D’après elle, pour rendre le jugement d’hérédité du 18 juillet 2002 dont Kalara a obtenu copie, jugement par ailleurs annulé le 7 juin 2018, la juridiction s’est appuyée sur un procès-verbal de conseil de famille truqué. Elle dit n’avoir jamais été convoquée à un conseil de famille relatif à l’ouverture de la succession de son géniteur décédé le 22 janvier 2002 et allègue que la signature qui lui est attribuée sur le document a été contrefaite par Me Akere Muna.

Dans le même sens, elle décline les déclarations faites à la fois devant la justice et devant l’autorité publique chargée de légaliser ledit procès-verbal par le prévenu tendant à faire croire qu’il avait reçu mandat pour agir en sa faveur. Me Akere Muna, qui a rompu le silence peu avant l’ouverture du procès devant le TPI, avait affirmé que les procédures dont il est la cible depuis quelques mois relèvent d’une cabale organisée contre sa personne pour faire échec à ses ambitions présidentielles.

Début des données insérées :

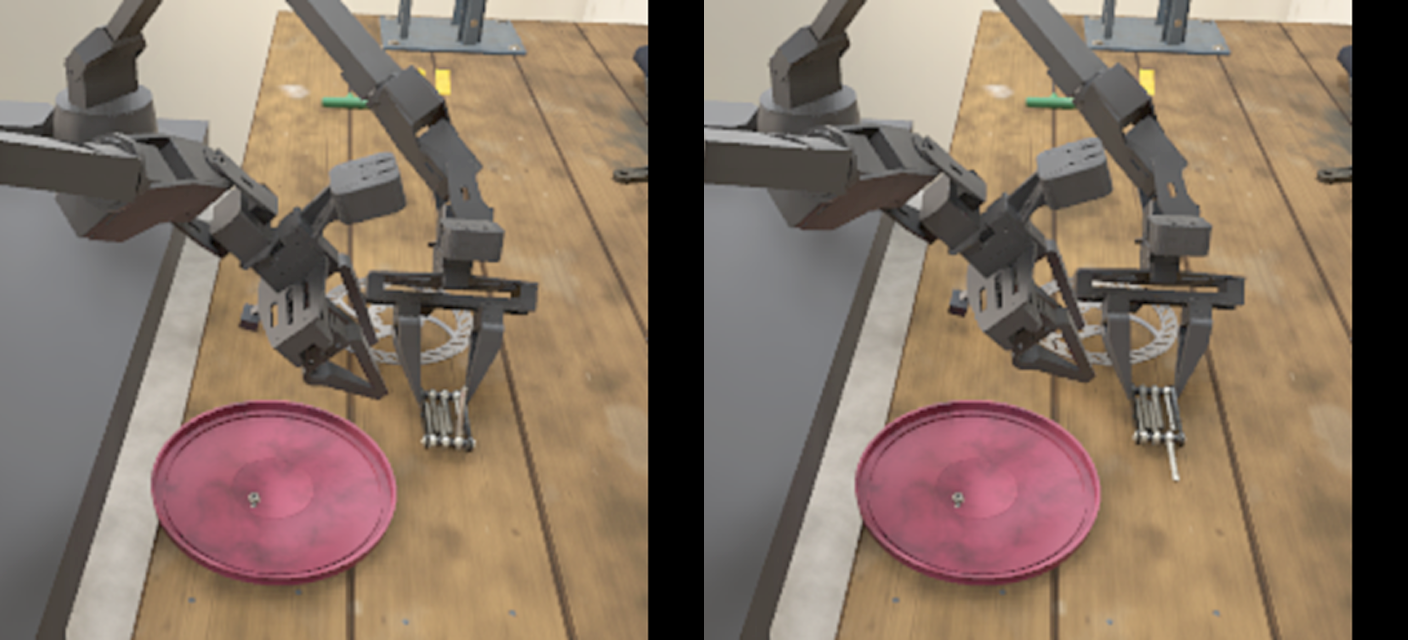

L’ancien bâtonnier désigne l’actuel ministre de la Justice comme le cerveau de ladite cabale. Par ailleurs, il avait remis à la presse quantités de documents, qui démontrent que non seulement sa cadette était au courant du jugement d’hérédité dont elle a désormais obtenu la nullité, mais aussi, elle s’en est parfois prévalue, plus que tout autre enfant Muna, notamment pour obtenir un crédit bancaire en hypothéquant même les biens du patrimoine laissé par leur père. Les révélations, dans cette affaire, ne sont sans doute pas achevées.